Так же, как Фауст, Раскольников и Карамазов шли через свои жертвы, оправдываясь тем, что так требует «цель». Потом им открывалась бездна, находящаяся под этой целью. Это была бездна безнравственности, бездна безответственности, бездна фашизма.
Слово это не произносится в романах Достоевского — он не знал его. Но разве дело в слове?
Кто стоит на конце цепочки «все позволено»? Смердяков. Кто ближе всех к «теоретику» Раскольникову? Убийца и растлитель девочек Свидригайлов.
Свидригайлов говорит Раскольникову: «Ты — Шиллер, а я — шулер». Шиллер — это нечто возвышенное, это убийство «с идеей». Шулер же — это пародия на «Шиллера», это тот же убийца, но без шиллеровщины. Это убийца, который говорит: «Да, я убиваю, и мои руки кровью пахнут. И делаю я это, потому что мне выгодно».
Посмотри на меня, говорит Свидригайлов Раскольникову, я же — это ты. Хоть ты сидишь передо мной, негодуешь и считаешь, что это не так.
И Раскольников с ужасом признает, что тот прав. Как ни мерзко это зеркало, но оно отражает его, Раскольникова!
Вот край бездны: свидригайловщина. Дальше уже нет края. Дальше пустота, безграничность, полная свобода аморальности.
Там, по ту сторону, орудуют уже не люди, орудуют «бесы».
Так назвал Достоевский героев своего другого романа. Бесы клубились и неистовствовали в этой пустоте, в этой нравственной невесомости. Они казнили, не мучаясь, «перешагивали», не содрогаясь. Их верховный «бес» — Петр Верховенский, прикрываясь «идеей», делал, что хотел. Этот уездный «Наполеон» уже предвещал Гитлера. У него были, те же привычки, те же чувства, тот же комплекс неполноценности.
Иван Карамазов и Раскольников отворачивались от этой бездны. Они каялись на краю ее и возвращались в люди. Они обуздывали свой разум и отдавали его во власть любви.
Достоевский исследовал все варианты, все «выходы», которые они могли выбрать. В «Преступлении и наказании» он заставил самого Раскольникова совершить убийство.

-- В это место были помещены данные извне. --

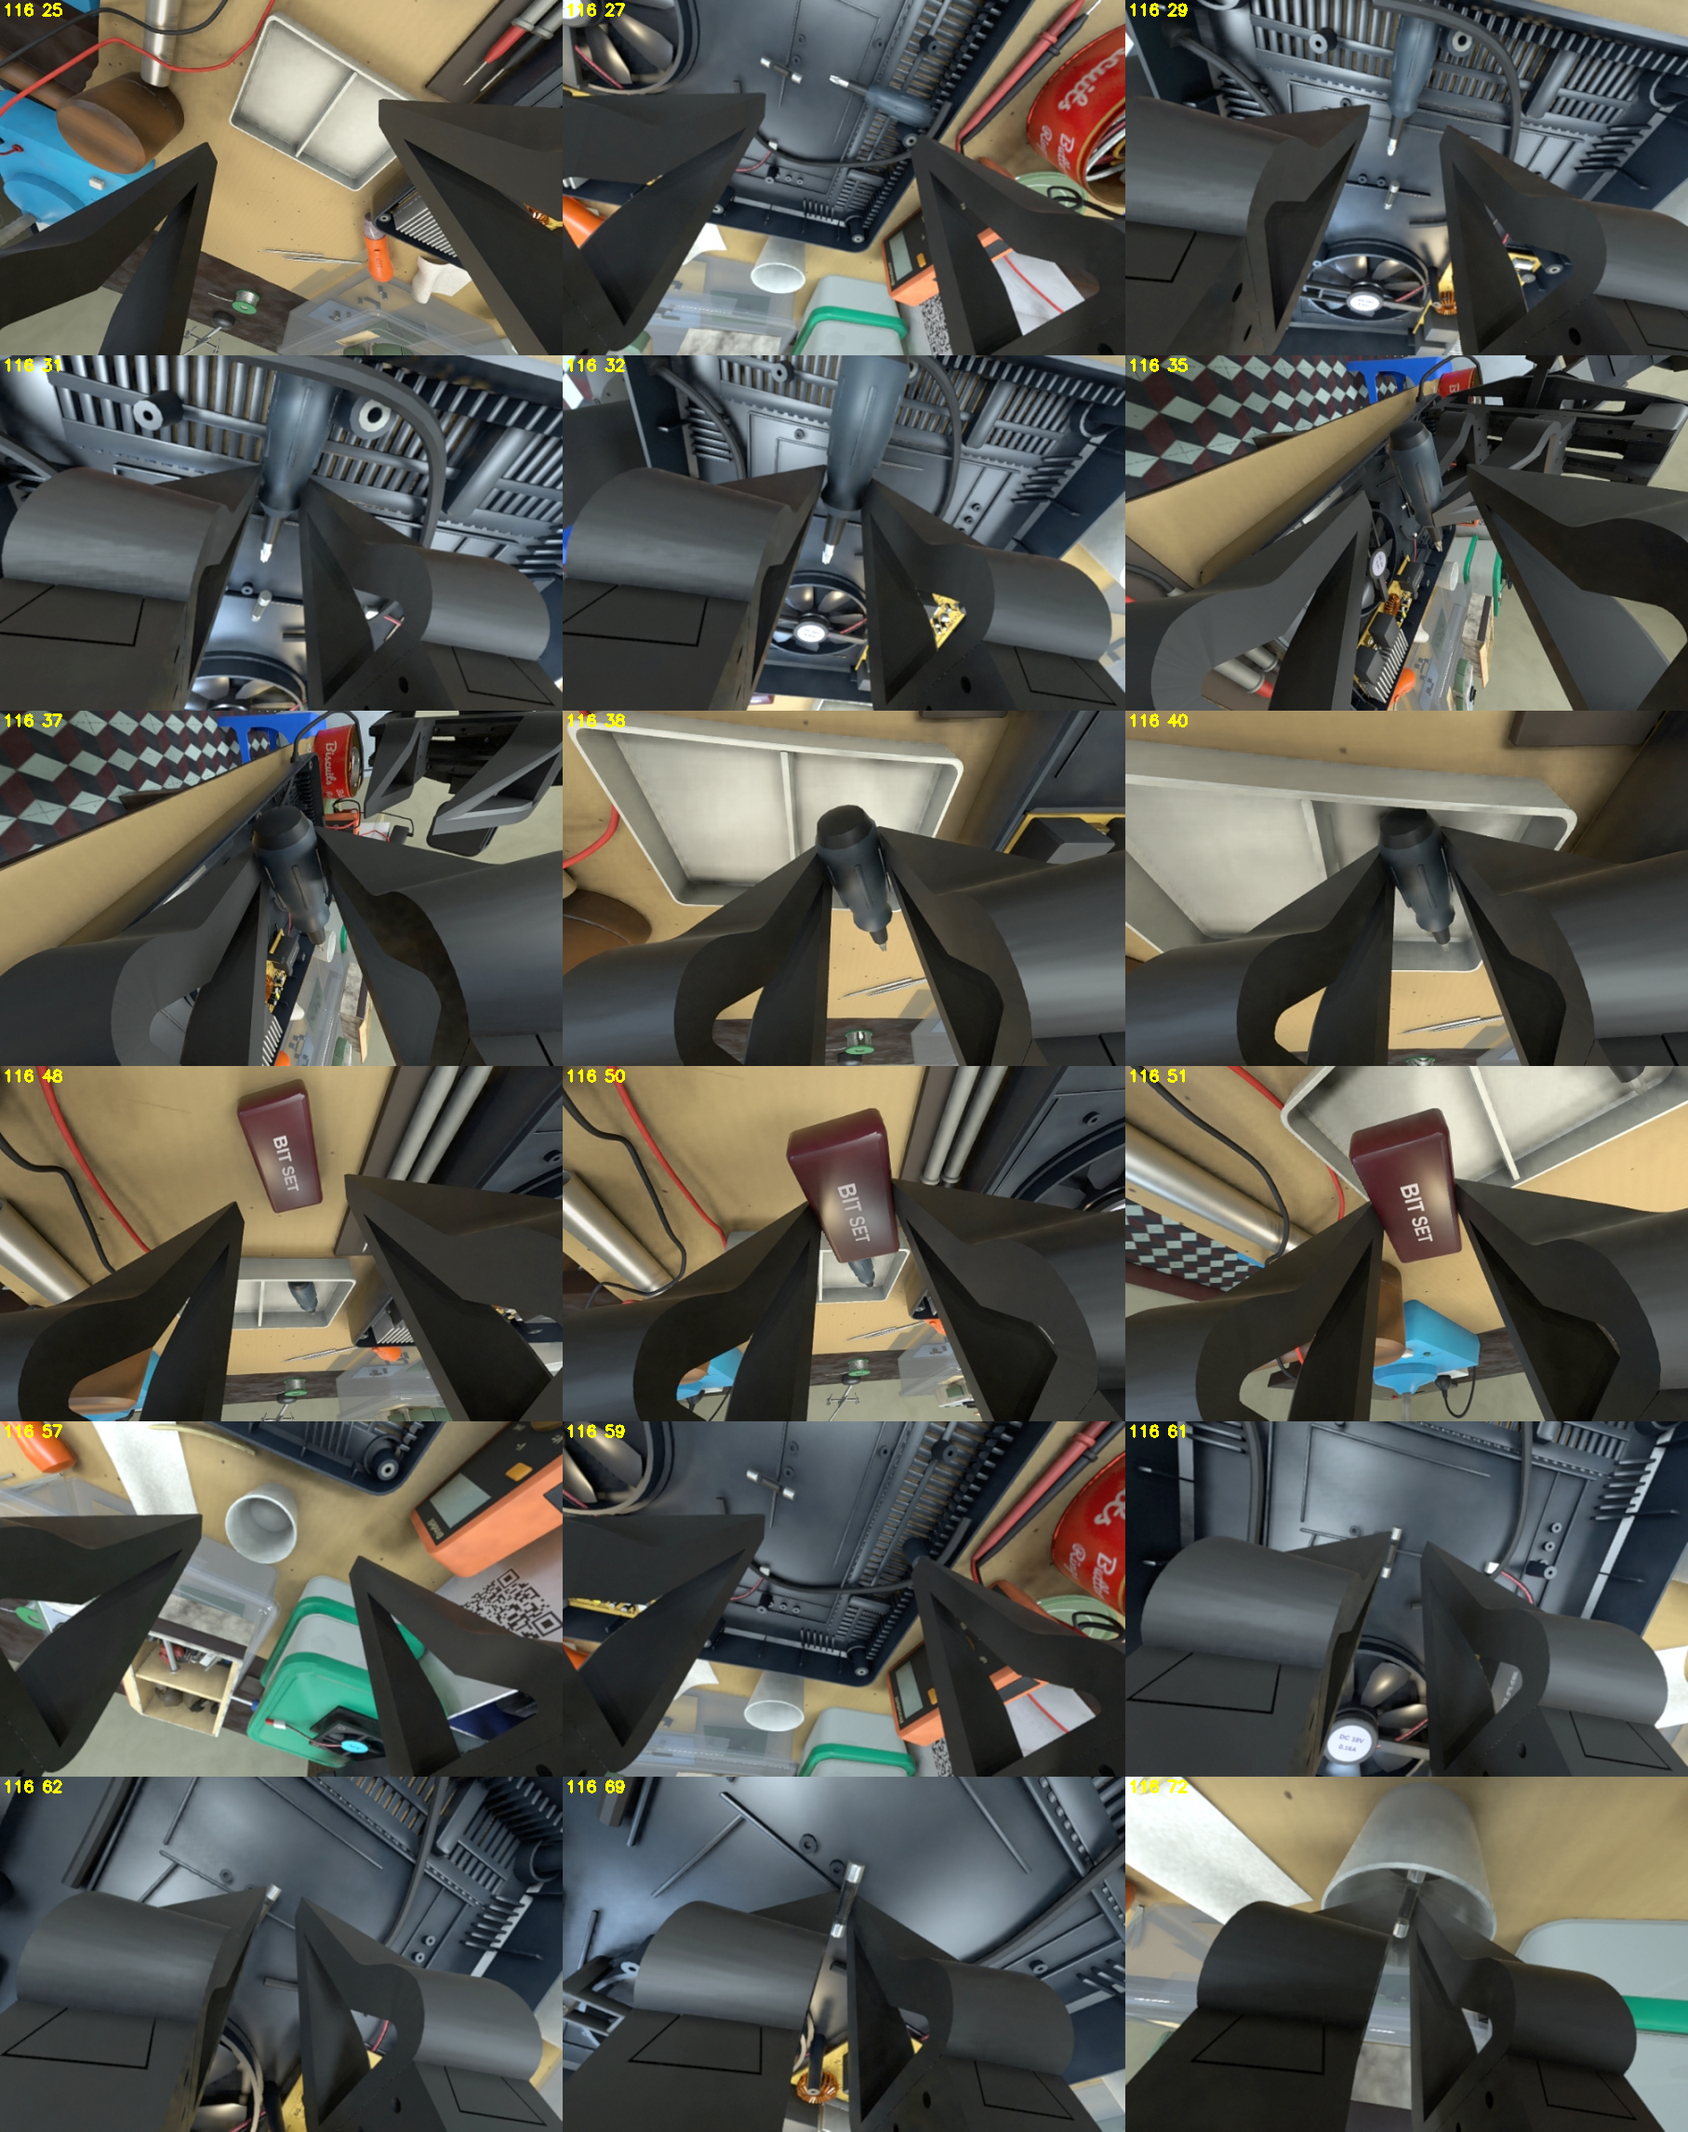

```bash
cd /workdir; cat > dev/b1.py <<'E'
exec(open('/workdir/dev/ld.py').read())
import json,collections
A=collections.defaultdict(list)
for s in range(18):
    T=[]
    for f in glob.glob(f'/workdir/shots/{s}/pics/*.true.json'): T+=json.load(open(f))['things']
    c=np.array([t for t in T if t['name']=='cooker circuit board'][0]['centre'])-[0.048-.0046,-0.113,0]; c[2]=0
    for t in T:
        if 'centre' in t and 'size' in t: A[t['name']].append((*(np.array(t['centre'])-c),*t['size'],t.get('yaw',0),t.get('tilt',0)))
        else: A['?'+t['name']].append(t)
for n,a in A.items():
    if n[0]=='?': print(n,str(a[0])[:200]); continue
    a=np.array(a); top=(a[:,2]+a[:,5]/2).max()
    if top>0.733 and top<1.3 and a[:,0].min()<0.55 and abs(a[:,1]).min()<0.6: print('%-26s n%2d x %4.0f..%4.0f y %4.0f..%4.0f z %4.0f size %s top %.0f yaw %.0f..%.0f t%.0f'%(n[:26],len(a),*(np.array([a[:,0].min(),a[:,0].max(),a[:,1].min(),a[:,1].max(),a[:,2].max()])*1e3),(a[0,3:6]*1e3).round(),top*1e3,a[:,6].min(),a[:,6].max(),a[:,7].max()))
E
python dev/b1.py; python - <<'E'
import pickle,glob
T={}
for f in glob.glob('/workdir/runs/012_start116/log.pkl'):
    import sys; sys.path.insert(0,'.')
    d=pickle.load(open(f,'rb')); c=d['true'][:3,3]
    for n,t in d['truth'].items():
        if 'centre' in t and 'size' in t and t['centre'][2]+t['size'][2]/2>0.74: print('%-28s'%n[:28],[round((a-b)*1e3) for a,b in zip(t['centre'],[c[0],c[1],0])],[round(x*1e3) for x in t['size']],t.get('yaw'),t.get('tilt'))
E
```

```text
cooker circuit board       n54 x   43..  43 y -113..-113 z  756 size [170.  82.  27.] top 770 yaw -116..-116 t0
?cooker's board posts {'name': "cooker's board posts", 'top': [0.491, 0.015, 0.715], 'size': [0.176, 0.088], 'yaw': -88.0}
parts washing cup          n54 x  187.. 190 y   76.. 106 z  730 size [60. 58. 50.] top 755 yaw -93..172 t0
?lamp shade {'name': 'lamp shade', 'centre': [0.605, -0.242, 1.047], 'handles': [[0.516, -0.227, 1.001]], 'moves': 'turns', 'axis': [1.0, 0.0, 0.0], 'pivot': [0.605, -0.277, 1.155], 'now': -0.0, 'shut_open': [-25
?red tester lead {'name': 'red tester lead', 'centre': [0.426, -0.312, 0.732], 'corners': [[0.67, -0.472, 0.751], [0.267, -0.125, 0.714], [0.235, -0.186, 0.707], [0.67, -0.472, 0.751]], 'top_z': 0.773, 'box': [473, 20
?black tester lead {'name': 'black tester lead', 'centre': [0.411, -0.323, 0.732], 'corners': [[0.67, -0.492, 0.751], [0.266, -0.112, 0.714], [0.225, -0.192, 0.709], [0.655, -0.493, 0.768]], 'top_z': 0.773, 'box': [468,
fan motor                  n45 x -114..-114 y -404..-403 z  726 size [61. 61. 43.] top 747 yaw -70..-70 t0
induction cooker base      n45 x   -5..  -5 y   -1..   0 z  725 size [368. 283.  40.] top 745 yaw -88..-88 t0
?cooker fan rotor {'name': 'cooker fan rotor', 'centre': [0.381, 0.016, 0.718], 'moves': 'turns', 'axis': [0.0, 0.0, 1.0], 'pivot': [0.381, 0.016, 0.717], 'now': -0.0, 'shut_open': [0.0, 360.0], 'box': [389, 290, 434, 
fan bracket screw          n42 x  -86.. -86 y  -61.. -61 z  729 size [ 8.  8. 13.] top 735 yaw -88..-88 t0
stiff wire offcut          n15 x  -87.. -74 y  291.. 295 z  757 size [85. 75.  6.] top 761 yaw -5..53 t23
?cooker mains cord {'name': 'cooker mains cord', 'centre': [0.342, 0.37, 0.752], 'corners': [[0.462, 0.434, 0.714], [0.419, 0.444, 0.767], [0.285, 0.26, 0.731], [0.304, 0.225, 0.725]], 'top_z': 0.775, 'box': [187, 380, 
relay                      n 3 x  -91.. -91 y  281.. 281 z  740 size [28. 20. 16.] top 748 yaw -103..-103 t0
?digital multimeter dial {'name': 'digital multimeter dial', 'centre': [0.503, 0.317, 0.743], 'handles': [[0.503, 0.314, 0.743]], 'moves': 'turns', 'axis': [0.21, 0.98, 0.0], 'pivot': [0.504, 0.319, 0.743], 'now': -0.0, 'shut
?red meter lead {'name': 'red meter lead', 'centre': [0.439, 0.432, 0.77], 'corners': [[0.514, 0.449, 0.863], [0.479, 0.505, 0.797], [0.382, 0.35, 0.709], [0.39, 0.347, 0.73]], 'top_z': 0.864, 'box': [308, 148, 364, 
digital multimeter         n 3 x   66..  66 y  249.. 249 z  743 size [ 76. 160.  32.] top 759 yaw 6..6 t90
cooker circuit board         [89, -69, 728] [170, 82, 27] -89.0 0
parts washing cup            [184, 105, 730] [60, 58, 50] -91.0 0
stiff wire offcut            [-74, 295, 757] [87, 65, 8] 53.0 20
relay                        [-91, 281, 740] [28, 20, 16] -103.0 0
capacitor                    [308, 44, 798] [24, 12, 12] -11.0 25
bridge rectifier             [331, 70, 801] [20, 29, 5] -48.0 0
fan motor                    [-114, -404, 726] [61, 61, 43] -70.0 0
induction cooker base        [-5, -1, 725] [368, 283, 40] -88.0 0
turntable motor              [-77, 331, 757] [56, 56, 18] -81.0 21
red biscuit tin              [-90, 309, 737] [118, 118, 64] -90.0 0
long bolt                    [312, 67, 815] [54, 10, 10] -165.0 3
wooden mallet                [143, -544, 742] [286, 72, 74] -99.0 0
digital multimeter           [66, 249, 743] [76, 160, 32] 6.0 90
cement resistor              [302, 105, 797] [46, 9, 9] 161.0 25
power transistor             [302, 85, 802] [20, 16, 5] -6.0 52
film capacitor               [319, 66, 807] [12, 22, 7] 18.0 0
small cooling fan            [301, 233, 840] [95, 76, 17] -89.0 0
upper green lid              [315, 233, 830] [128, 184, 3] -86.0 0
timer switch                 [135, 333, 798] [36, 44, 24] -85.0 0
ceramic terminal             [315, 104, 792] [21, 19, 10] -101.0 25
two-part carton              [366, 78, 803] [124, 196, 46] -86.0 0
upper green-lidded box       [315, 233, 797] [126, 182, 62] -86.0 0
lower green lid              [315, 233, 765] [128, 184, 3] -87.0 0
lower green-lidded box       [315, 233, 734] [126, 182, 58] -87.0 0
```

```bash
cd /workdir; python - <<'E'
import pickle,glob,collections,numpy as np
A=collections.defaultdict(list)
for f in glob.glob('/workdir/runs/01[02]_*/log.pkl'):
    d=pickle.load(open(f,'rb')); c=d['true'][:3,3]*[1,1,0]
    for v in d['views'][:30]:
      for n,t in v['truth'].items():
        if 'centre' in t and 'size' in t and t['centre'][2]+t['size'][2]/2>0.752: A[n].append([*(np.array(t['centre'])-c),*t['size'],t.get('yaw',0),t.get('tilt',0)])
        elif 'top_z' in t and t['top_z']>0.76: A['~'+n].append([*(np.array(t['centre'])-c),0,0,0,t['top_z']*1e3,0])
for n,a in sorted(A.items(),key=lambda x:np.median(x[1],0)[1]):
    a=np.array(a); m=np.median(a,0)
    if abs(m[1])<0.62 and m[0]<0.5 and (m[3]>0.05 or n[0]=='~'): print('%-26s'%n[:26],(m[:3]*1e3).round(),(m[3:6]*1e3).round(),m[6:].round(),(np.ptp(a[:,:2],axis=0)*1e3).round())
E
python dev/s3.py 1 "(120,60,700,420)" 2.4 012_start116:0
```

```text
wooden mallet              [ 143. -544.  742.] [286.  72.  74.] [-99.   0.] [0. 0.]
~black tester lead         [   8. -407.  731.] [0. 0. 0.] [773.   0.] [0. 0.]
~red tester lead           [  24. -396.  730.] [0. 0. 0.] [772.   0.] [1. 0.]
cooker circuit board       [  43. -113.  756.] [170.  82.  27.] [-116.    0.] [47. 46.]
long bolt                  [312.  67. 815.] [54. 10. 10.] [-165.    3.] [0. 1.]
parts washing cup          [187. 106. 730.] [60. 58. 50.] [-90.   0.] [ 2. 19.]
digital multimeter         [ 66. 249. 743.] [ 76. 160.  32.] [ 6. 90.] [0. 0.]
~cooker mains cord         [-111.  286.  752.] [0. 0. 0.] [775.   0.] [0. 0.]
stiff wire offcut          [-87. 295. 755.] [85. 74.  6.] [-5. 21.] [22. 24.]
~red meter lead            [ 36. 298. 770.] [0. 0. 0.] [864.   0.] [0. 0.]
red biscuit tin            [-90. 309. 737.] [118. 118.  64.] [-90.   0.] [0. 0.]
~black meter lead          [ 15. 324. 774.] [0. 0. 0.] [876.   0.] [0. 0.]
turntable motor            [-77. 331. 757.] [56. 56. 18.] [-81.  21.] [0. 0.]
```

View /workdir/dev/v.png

Он вручил ему топор и дал возможность увидеть дело рук своих. Он заставил его ужаснуться этим делом непосредственно.
В «Братьях Карамазовых» он отдалил палача от идеолога. Убивал Смердяков, а Иван Карамазов лишь ждал этого, лишь идею подавал. Идея была философской, а вывод из нее следовал практический. Иван пекся о свободе своего духа, а свобода эта требовала крови.
Дистанция между Иваном и Смердяковым была близка дистанции между Фаустом и «тремя сильными». И Фауст и Иван не обагряли рук кровью. Они стояли над исполнением. И в этой дистанции был очередной искус, который предлагал им черт.